Surely the Marvel Cinematic Universe, while featuring characters with similar names and abilities from characters in the comics, takes liberties with classic versions of the heroes. In DC Comics, Batgirl Barbara Gordon was shot and paralyzed by the Joker, and then became the technological powerhouse Oracle; more recently Barbara was shot by the Joker but recovered, and retook the Batgirl mantle to patrol a hip suburb of Gotham. Kid Flash Wally West was once a kid who worshipped the Flash; now he's a kid who hates him. DC and Marvel each just made summer events of alternate versions of their characters meeting one another, in Convergence and Secret Wars respectively.
Even Watchmen (the Alan Moore comic) featured alternate versions of the Charlton Comics characters the Question, Blue Beetle, Captain Atom, Nightshade, Peacemaker, and Peter Cannon, Thunderbolt. The movie ended largely different than the comic. (Watchmen itself saw prequel/sequels with dubious reception.)

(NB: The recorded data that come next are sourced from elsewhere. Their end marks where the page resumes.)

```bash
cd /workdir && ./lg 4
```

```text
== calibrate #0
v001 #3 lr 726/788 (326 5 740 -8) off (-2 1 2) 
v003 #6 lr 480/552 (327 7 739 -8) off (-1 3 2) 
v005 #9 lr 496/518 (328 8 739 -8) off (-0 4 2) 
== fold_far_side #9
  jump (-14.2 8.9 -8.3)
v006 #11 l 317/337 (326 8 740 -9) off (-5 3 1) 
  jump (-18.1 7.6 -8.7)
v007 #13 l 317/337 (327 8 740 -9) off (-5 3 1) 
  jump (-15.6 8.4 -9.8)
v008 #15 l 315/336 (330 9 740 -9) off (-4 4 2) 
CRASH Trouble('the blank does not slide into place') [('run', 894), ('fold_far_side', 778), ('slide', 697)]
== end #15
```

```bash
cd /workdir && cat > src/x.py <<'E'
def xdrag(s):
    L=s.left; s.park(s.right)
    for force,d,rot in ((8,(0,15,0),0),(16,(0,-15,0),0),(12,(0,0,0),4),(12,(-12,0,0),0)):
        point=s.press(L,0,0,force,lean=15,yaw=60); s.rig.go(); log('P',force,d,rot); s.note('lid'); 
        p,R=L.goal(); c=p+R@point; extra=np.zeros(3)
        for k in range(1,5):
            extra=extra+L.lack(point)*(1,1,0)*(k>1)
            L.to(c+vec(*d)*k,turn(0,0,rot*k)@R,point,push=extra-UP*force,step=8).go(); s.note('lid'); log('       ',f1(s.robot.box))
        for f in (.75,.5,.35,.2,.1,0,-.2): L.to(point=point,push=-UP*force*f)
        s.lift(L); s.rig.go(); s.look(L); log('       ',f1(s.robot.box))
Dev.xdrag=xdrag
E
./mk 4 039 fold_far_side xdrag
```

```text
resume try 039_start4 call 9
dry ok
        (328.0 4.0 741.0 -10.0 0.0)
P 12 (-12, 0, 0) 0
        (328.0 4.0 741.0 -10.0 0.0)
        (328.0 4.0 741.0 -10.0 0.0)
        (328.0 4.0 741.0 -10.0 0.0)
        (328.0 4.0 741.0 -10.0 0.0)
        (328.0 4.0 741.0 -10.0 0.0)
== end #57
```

Comics fans know all too well that you can take the very same characters, shake them up a bit, and tell a multitude (nay, a multiverse) of stories with them. Every comics fan has "their version" of a character, and new versions don't take away from what a reader loves best. Be they superhero or small-town lawyer, surely readers can grasp different presentations of a character without one necessarily eclipsing the other.
People writing about Go Set a Watchman should be familiar with these conventions just from looking at the works of other writers of the Southern Gothic. Faulkner's Absalom, Absalom! is essentially an alternate-reality prequel/sequel ("interquel"?) to The Sound and the Fury. The short story "That Evening Sun" is a straight-up alternate version of part of The Sound and the Fury as well.
ReplyDeleteAdditionally it's problematic that some media, at least, are resolved to tell the easiest version of these events -- which is to say, "sequel" -- when the truth is more important, complicated, and nuanced. Comics have the exact same problem in the popular media; I'm thinking of the hubbub over Green Lantern being "made gay," when the facts were more nuanced (and it shouldn't have been a hubbub anyway).